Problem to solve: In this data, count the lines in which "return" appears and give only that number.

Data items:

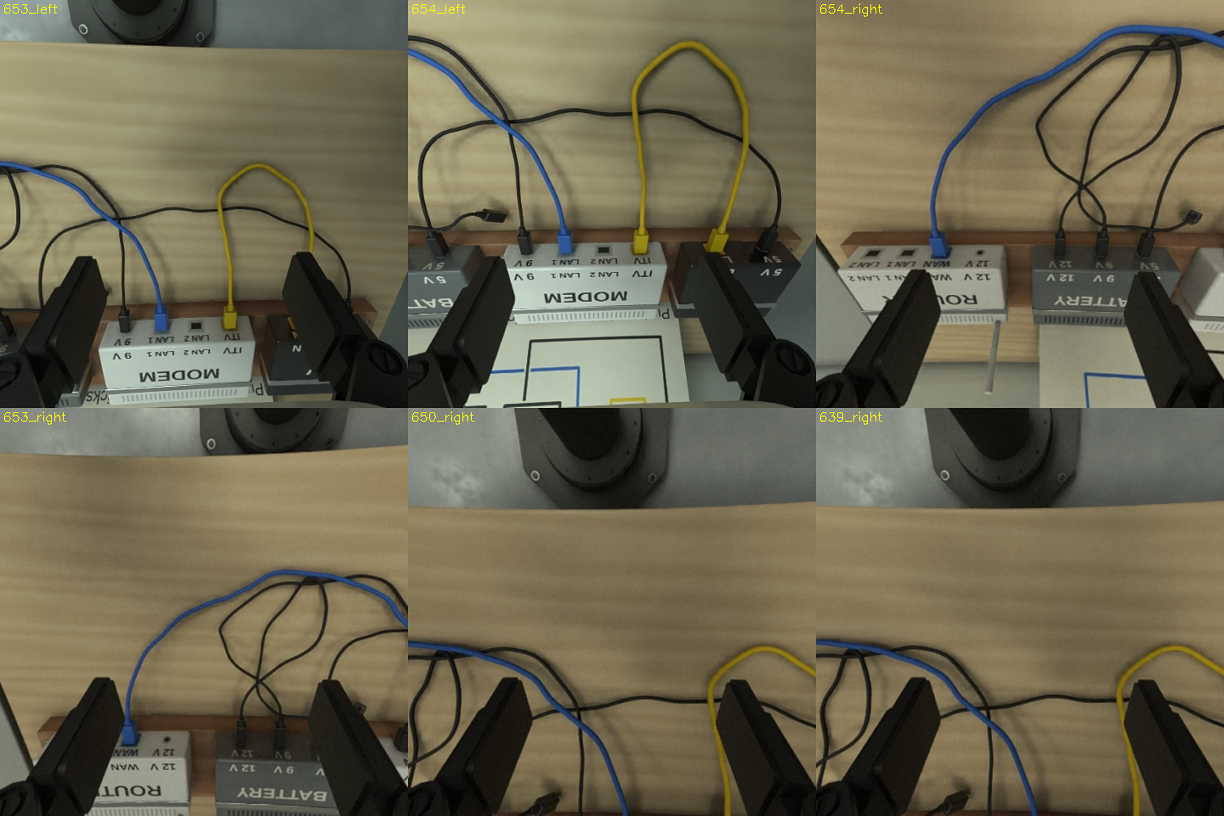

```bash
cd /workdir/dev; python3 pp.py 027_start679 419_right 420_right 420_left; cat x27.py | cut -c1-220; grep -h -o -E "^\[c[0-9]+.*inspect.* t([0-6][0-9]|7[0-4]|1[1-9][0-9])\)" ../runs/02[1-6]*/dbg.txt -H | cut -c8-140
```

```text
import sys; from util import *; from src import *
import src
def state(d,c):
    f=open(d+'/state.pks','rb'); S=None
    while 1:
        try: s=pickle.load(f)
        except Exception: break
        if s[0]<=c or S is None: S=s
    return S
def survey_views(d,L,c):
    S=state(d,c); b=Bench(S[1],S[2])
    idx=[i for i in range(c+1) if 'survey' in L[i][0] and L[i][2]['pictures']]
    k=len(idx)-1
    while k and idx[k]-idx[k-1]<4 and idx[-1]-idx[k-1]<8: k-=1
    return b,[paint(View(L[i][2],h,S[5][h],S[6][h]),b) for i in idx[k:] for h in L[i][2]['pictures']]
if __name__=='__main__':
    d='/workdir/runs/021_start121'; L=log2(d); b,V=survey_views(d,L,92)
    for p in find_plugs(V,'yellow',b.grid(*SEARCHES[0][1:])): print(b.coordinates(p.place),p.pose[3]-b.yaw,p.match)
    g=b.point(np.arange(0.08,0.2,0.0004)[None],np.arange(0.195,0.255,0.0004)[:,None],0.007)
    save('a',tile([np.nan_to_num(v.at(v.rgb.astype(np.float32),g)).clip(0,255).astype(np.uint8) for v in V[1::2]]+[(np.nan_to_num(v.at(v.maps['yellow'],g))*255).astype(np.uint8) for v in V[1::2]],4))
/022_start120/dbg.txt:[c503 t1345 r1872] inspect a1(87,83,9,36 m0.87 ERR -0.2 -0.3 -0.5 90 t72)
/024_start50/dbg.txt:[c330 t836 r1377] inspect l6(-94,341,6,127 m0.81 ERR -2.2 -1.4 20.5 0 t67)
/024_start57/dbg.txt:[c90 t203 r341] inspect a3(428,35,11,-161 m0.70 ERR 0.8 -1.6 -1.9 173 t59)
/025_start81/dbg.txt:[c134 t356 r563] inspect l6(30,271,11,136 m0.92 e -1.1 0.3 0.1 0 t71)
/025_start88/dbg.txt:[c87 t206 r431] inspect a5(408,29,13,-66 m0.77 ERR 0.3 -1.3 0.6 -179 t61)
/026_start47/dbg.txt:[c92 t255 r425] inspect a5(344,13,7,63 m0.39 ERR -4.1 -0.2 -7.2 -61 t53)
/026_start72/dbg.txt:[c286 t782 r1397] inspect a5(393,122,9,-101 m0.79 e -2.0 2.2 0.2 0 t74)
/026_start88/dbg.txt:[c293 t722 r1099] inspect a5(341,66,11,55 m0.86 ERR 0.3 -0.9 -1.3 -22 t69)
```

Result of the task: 2